I think we are forced to assume that there are ohmic losses, otherwise the lost energy would have to go into kinetic energy of the charges that flow through the wire, but these charges aren't free to move around, they start from the sphere of higher potential and stop at the sphere of lower potential, this stopping of the charges is what forces us to think that there are ohmic losses that make the charges stop.
 
Delta2 said:
I think we are forced to assume that there are ohmic losses, otherwise the lost energy would have to go into kinetic energy of the charges that flow through the wire, but these charges aren't free to move around, they start from the sphere of higher potential and stop at the sphere of lower potential, this stopping of the charges is what forces us to think that there are ohmic losses that make the charges stop.
One of my favourite demo's when introducing capacitors was to charge a high operating-voltage capacitor to 3 or 4 kV and then 'short' it.

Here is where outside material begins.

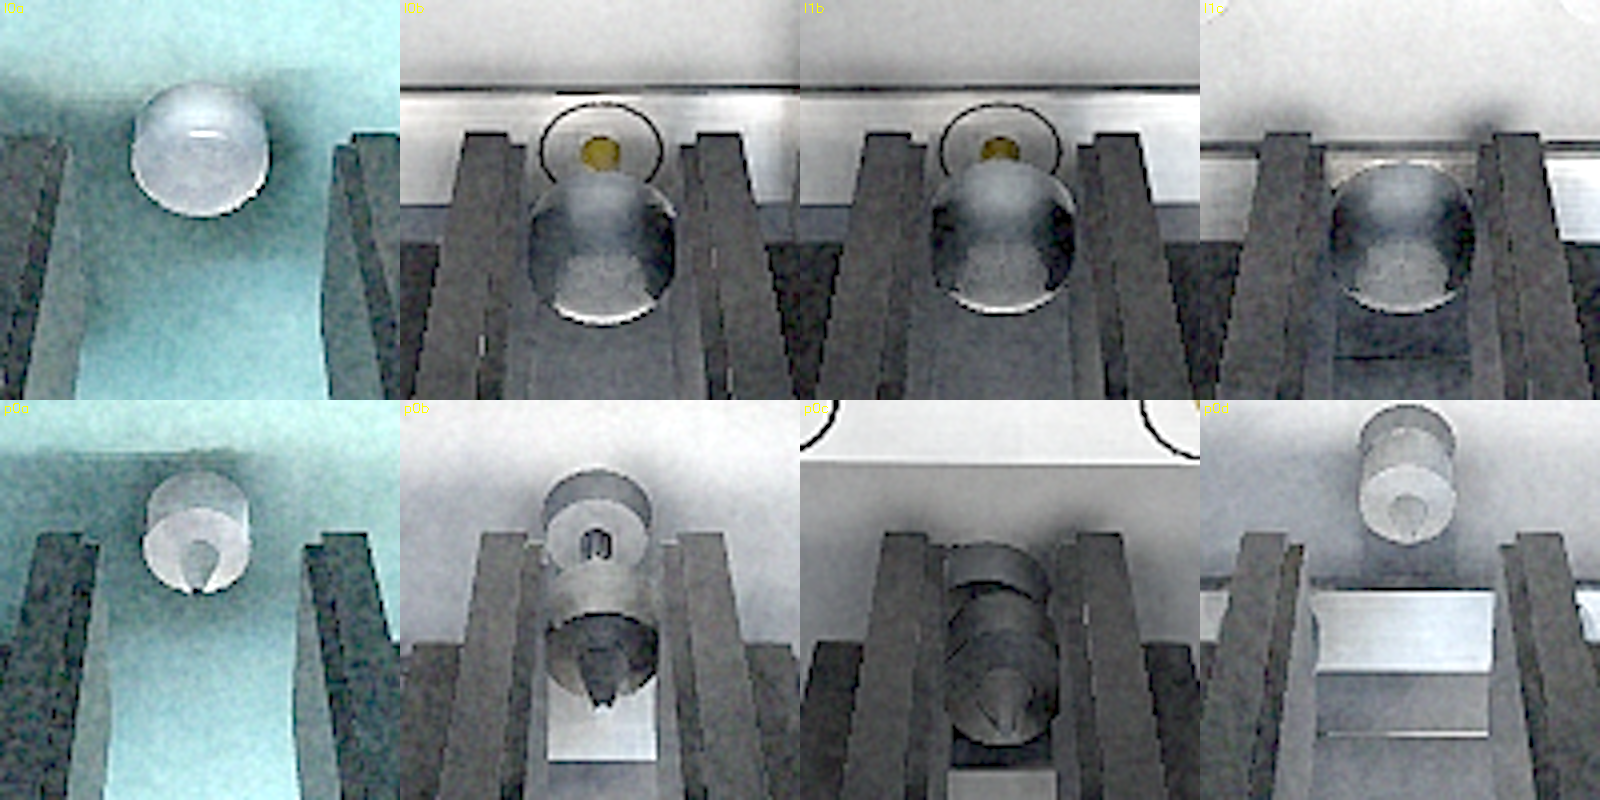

(I didn’t use gloves or safety glasses either!)

The main energy release occurs from the spark across the small gap, the instant before the circuit completes.

There are slightly different views on the nature of the 'spark'. I believe it is primarily produced by a tiny amount of plasma (air and maybe metal ions) created by the electrons accelerating in the strong electric field. But, even in a vacuum, the electrons will lose energy radiating when accelerating across the (unavoidable) gap.

Back in the old days, school physics exam’ questions would often ask the student to calculate the energy-loss for a discharging capacitor. As a follow-up 1-mark question, the student would then be asked where the lost energy had gone. The ‘spark’ was the answer.

In a real-world situation, the energy-loss is a mixture of Ohmic losses and energy radiated from the spark.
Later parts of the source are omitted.